In La Colonia nothing seems to change. The generations slowly shift, but today’s
18-year-olds cook over wood fires and have too many babies, just like their
great-grandmothers did. There’s no cell
phone signal—there’s one phone in town, in the centro; if you get a call, they announce it over the loudspeaker
and you run. Everything revolves around
corn. Tortilla is a verb: tortillar.
The mango grove has been there as long as my mother-in-law,
the indomitable Doña Charo, can remember, on a remote piece of land that
belongs to nobody. She came
here with her brothers and sisters when there was nothing to eat
at home. The huge mango trees rustle and
whisper in the breeze just as they must have forty years ago, when Doña Charo
was Chayito, a girl with long golden ringlets and an empty belly.
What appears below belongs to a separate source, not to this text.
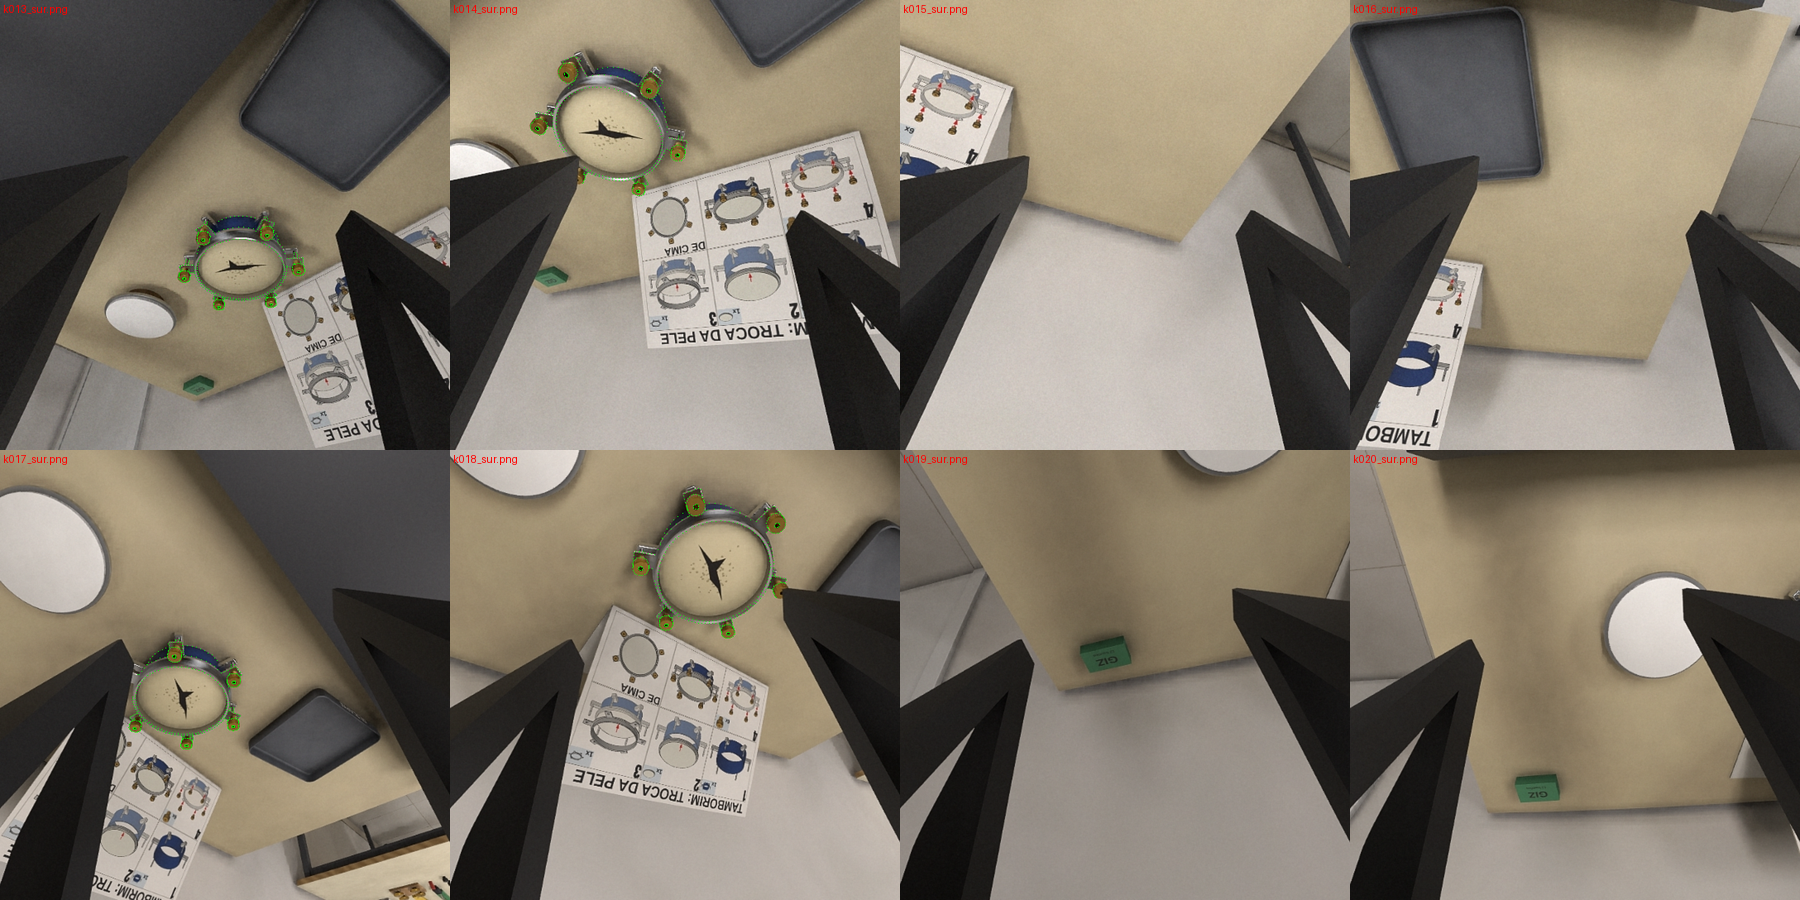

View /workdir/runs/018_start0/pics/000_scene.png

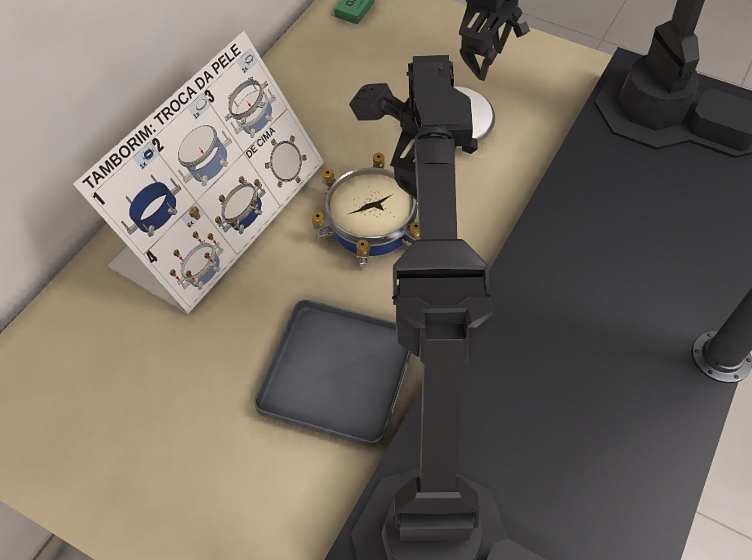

One thing has changed, on this trip: the road between the
town of Cintalapa and La Colonia, which had always been dirt, is paved: a long
straight avenue planted up the dividing strip with magueys. The avenue is named for a rich local
man. It’s a name Doña Charo recognizes:
when she was fourteen, and this man was in his thirties, he wanted to marry
her.
She was beautiful, and she had nothing: no money, no father,
a step-father who drank and hit, a steady stream of younger brothers and
sisters to take care of.
This
wealthy man told fourteen-year-old Chayito that he would set her up like a
queen, that she would never want for anything.
She said no. He spoke to her
mother, offered her money. I imagine
Doña Catalina—pregnant, probably, patting out tortillas in the smoky adobe
kitchen—saying, “M’ija, marry him, go on.” Thinking that it sounded like a damn good offer.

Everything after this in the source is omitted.